До лестницы она добирается сама, но на площадке вынуждена остановиться и ждать, пока я помогу ей спуститься по ступенькам.

Проходит еще один день. Смотрю в окно: ветер гонит по площади вихри пыли. Двое мальчишек играют с обручем. Они запускают его в самую пыль. Обруч катится вперед, замирает на месте, качается, катится назад, падает. Мальчишки, задрав голову, бегут за обручем, ветер резко откидывает им волосы со лба, и я вижу чистые детские лица.

Нахожу девушку и останавливаюсь перед ней. Она сидит, привалившись к стволу большого орехового дерева; может быть, даже спит – понять трудно.

– Пойдем. – Я трогаю ее за плечо. Она мотает головой. – Пойдем, – повторяю я. – Все разошлись по домам.

Поднимаю с земли шапку и, выбив из нее пыль, протягиваю девушке, потом помогаю ей встать и медленно шагаю рядом с ней через площадь, где уже не осталось ни души и только привратник пялится на нас, загораживая глаза от света.
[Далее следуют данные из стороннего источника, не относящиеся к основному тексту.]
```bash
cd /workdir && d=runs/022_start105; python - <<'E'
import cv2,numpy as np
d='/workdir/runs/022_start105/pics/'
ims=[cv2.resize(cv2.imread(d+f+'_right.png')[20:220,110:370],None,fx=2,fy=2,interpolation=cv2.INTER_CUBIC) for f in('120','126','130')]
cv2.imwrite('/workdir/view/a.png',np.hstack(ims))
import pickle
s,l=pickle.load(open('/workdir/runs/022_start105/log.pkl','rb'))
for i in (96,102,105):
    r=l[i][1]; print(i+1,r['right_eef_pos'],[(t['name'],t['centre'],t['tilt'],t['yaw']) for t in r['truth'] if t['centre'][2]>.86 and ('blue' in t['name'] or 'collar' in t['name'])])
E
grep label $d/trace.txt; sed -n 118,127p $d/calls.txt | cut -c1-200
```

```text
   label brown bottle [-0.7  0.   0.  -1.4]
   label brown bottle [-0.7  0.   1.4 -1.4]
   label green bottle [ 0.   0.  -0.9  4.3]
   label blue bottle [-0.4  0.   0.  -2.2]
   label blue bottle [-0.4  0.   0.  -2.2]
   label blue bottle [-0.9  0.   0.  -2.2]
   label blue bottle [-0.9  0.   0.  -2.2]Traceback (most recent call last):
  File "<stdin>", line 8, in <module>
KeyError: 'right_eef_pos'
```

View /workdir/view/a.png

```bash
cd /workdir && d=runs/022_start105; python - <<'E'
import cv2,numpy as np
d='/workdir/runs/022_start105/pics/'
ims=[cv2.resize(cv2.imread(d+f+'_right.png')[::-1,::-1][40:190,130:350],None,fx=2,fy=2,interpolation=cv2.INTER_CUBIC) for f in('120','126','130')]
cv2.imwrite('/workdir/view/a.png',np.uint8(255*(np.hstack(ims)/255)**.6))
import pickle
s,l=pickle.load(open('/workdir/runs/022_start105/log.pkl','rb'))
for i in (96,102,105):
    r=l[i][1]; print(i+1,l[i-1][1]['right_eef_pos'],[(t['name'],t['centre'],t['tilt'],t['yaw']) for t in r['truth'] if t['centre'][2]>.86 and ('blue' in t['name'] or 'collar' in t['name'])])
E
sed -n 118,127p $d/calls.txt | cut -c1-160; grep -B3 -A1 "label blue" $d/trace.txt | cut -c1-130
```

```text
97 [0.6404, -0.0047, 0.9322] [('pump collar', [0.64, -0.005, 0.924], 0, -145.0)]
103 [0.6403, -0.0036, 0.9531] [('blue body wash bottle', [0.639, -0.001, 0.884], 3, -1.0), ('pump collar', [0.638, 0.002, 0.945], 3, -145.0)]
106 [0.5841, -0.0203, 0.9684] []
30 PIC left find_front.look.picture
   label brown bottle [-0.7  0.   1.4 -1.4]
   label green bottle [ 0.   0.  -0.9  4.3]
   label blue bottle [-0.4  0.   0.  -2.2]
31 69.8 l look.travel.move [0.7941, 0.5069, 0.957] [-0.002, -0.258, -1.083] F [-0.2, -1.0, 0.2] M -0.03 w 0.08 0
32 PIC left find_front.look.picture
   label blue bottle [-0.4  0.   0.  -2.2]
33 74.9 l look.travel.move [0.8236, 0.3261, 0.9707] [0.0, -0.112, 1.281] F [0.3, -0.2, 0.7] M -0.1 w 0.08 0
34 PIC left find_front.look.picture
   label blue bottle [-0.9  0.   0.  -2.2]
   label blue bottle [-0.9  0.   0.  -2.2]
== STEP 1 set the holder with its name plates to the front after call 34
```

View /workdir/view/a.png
В камине горит огонь. Задергиваю занавески, зажигаю лампу. Сесть на табуретку девушка отказывается, но палки мне отдает и, опустившись на ковер, стоит посреди комнаты на коленях.
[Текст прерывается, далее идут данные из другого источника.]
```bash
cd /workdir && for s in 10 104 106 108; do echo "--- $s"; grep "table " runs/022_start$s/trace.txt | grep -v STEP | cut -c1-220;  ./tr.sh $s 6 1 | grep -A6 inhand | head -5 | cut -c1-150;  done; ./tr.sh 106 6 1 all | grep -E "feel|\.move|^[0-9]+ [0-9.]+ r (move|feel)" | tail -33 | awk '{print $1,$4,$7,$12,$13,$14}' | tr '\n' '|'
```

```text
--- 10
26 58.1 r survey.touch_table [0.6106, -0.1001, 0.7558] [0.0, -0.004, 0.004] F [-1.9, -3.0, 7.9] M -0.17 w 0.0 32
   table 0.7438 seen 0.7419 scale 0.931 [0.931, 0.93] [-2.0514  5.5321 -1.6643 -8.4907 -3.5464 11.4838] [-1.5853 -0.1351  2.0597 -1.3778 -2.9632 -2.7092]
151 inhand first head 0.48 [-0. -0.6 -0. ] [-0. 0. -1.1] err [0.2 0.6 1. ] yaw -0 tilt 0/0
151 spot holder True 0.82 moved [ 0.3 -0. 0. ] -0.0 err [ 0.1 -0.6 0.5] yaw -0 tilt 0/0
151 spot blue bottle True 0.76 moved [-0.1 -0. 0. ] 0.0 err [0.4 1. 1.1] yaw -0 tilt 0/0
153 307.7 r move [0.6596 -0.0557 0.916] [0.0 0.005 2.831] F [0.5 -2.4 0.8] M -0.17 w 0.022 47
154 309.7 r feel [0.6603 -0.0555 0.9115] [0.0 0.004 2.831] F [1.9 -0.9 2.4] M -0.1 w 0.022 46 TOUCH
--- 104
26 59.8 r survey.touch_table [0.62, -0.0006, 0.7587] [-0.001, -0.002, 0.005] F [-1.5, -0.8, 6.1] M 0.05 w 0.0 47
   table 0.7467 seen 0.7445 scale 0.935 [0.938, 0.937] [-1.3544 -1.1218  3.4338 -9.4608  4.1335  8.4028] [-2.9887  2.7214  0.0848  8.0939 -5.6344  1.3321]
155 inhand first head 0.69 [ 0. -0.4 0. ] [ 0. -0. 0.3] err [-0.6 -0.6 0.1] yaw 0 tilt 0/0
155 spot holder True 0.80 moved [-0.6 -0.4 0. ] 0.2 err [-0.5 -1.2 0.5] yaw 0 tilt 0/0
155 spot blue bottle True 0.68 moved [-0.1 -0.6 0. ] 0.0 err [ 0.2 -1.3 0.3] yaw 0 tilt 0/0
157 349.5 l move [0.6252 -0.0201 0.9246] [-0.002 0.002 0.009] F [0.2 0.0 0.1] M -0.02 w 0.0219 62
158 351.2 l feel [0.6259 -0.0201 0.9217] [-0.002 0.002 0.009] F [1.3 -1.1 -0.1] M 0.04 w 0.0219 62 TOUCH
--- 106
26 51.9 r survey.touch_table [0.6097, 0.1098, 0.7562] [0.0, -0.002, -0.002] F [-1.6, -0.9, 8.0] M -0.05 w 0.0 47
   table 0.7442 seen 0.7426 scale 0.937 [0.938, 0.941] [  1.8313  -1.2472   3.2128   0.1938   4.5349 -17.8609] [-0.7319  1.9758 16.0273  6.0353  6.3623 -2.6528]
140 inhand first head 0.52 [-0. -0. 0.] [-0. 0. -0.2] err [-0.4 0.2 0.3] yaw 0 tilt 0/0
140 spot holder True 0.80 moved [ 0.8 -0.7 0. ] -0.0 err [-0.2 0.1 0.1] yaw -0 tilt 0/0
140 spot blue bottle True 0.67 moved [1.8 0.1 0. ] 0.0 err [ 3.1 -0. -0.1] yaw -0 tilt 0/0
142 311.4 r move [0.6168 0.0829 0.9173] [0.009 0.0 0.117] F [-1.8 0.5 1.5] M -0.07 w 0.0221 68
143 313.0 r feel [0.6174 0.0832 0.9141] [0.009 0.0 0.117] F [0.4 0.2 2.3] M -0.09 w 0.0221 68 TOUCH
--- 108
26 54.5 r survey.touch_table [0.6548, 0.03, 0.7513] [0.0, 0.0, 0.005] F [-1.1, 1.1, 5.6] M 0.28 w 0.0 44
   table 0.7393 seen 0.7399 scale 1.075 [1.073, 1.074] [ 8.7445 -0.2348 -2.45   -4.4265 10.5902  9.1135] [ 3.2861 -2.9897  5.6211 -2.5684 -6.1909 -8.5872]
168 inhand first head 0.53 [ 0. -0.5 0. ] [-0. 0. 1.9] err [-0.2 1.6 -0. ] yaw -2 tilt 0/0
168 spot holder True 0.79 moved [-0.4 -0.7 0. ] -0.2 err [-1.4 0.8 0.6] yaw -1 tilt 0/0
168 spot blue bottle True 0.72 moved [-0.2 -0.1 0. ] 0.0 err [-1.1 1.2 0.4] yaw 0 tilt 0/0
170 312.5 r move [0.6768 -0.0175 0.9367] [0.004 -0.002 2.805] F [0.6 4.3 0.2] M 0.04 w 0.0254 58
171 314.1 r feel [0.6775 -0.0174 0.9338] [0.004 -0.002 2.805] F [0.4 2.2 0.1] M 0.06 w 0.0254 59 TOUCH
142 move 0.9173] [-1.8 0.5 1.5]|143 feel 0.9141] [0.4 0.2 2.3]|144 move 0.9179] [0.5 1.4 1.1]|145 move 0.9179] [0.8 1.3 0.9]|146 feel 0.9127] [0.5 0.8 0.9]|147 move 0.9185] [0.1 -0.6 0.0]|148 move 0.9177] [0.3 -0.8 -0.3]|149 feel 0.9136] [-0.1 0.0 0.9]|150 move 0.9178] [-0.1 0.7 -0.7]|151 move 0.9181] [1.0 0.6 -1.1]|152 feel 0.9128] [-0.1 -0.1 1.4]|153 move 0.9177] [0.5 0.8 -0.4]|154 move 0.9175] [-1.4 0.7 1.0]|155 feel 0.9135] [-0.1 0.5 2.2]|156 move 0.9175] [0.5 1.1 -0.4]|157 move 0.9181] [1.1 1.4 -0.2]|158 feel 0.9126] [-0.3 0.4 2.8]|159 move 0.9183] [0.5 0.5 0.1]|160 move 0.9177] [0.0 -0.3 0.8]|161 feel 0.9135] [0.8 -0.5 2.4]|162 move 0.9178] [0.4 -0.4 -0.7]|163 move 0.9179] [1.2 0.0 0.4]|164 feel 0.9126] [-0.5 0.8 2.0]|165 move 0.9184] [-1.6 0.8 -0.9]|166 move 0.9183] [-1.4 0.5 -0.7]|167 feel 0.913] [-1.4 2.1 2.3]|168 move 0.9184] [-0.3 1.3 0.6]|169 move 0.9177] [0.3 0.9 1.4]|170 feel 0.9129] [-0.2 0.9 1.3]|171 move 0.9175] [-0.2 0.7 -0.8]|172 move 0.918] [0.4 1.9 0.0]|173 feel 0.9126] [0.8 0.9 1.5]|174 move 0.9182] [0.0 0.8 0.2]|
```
– Все совсем не так, как ты думаешь, – говорю я.

Каждое слово дается мне с трудом. Неужели я собираюсь перед ней оправдываться?

Губы ее крепко сжаты, слышать она, без сомнения, тоже ничего не желает – очень ей нужен какой-то старик, да еще терзаемый угрызениями совести! Я суетливо расхаживаю вокруг, что-то объясняю про наши законы о бродягах и сам себе противен. В тепле наглухо закрытой комнаты лицо у нее розовеет. Она теребит свой балахон и, открыв шею, поворачивается к огню. Я мало чем отличаюсь от тех, кто ее пытал, неожиданно сознаю я, и меня передергивает.

– Покажи мне твои ноги, – прошу я каким-то новым для себя, сиплым голосом. – Покажи, что они сделали с твоими ногами.

Она мне не помогает, но и не противится. Неловко развязываю тесемки ее балахона, распахиваю его, стягиваю с нее сапоги. Сапоги – мужские и непомерно ей велики. Без сапог ее обмотанные тряпками ноги кажутся бесформенными.

– Дай я посмотрю, – говорю я.

Она начинает разматывать грязные тряпки. Выхожу из комнаты, спускаюсь в кухню и приношу оттуда таз и кувшин с теплой водой. Она сидит на ковре и ждет, ноги она уже размотала. Ступни у нее широкие, пальцы – как обрубки, на ногтях – корка грязи.

Она проводит рукой наискось по лодыжке.

– Вот здесь сломали. И другую тоже.

Она откидывается на спину и, уперевшись локтями в пол, вытягивает ноги вперед.

– Болит?

Я провожу пальцем по линии перелома и ничего не чувствую.

– Уже нет. Зажило. Может быть, зимой заболит. От холода.

– Ты лучше-ка сядь.

Помогаю снять балахон, усаживаю ее на табуретку и начинаю мыть ей ноги. В первые минуты мышцы ее напряжены, потом она их расслабляет.

Действую неторопливо: взбиваю мыльную пену, крепко сжимаю тугие икры, разминаю косточки и связки, скольжу руками вниз, мою между пальцами. Не поднимаясь с колен, меняю положение и сажусь не лицом к ней, а боком, чтобы можно было локтем прижать ее ногу к себе.

Растворяюсь в ритме собственных движений. О девушке я забываю. Время останавливается на неизвестный срок; может быть, меня здесь нет вообще. Потом прихожу в себя: руки у меня обмякли, голова упала на грудь, в тазу передо мной по-прежнему стоят ее ноги.

Я вытираю правую, на коленях ползу вокруг таза, усаживаюсь с другой стороны, закатываю штанину широких панталон выше колена и, борясь с дремотой, принимаюсь мыть левую ногу.

– В этой комнате иногда бывает очень жарко, – говорю я. Но ее нога прижимается ко мне все так же плотно. И я продолжаю мыть. – Я найду тебе чистые бинты, – обещаю я, – но только не сейчас.